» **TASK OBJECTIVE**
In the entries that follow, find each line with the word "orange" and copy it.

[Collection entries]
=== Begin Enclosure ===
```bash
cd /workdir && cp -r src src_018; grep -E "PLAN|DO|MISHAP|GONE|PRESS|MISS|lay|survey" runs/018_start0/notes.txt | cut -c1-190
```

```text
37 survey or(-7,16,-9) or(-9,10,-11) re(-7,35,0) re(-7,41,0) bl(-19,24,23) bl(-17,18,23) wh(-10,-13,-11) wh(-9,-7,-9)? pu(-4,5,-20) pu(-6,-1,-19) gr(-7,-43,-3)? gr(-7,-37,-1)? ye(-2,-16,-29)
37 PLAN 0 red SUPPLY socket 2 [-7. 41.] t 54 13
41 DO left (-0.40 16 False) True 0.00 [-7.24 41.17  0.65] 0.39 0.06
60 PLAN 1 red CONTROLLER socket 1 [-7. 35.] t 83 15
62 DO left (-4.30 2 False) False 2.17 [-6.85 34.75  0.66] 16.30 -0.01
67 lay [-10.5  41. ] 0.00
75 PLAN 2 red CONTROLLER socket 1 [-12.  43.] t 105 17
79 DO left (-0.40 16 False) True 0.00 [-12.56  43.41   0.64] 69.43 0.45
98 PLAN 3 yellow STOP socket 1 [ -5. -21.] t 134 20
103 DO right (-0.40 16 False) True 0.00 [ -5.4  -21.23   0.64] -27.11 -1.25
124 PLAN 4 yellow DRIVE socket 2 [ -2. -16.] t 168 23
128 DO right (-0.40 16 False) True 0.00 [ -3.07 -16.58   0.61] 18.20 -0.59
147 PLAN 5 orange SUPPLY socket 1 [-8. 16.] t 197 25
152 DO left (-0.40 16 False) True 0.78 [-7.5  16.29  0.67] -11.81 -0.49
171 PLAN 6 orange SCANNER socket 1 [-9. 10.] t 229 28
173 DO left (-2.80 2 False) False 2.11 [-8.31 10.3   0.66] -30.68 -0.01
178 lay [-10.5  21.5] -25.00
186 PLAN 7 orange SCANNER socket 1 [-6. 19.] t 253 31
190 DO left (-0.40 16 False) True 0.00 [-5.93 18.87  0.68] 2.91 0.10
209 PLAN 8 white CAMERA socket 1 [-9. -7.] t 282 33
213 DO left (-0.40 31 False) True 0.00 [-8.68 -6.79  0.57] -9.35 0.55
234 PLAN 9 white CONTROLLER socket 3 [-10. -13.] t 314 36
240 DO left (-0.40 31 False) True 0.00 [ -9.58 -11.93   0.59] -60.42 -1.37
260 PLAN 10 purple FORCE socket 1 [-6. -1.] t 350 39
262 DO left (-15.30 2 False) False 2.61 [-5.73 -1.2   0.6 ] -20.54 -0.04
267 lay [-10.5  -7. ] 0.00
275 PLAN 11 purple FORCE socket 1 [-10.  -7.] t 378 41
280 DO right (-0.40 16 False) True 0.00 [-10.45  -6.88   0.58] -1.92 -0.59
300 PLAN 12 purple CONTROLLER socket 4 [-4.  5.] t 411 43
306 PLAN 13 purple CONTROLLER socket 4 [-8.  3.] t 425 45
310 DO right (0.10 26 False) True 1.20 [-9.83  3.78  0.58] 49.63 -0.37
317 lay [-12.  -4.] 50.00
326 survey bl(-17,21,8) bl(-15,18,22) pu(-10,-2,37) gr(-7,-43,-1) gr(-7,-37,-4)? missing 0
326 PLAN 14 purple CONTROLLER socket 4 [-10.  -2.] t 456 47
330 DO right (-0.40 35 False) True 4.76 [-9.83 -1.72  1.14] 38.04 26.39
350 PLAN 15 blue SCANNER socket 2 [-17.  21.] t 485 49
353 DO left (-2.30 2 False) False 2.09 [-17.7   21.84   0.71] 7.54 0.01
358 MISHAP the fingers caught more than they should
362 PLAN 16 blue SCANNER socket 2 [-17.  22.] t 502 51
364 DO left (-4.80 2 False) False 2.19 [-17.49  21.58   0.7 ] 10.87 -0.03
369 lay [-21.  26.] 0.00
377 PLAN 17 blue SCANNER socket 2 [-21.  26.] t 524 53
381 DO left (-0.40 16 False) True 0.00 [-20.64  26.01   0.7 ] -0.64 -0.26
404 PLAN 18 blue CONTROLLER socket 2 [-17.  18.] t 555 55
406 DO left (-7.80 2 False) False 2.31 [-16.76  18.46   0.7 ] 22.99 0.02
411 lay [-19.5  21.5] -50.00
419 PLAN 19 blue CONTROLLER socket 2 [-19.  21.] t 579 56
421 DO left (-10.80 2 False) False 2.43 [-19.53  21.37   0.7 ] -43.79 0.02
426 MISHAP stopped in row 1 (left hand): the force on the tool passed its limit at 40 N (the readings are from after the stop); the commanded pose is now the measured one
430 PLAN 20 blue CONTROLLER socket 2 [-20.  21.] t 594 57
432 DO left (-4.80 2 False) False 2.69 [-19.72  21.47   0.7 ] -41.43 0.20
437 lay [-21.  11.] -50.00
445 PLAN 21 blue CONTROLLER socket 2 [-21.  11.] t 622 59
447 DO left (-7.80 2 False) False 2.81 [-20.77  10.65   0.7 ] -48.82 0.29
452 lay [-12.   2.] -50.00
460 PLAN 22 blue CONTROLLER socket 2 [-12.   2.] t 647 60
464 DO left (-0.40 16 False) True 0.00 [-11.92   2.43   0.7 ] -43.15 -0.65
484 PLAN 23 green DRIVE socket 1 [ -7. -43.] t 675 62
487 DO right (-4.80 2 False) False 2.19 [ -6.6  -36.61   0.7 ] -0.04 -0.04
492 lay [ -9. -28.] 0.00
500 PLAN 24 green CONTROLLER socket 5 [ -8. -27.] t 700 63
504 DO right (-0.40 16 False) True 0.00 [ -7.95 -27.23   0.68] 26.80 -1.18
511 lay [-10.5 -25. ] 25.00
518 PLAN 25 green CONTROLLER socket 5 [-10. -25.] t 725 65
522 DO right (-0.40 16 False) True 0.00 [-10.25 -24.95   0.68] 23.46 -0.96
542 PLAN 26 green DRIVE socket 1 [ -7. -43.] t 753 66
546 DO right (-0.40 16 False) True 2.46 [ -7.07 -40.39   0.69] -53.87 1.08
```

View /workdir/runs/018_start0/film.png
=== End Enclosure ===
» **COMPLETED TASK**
147 PLAN 5 orange SUPPLY socket 1 [-8. 16.] t 197 25
171 PLAN 6 orange SCANNER socket 1 [-9. 10.] t 229 28
186 PLAN 7 orange SCANNER socket 1 [-6. 19.] t 253 31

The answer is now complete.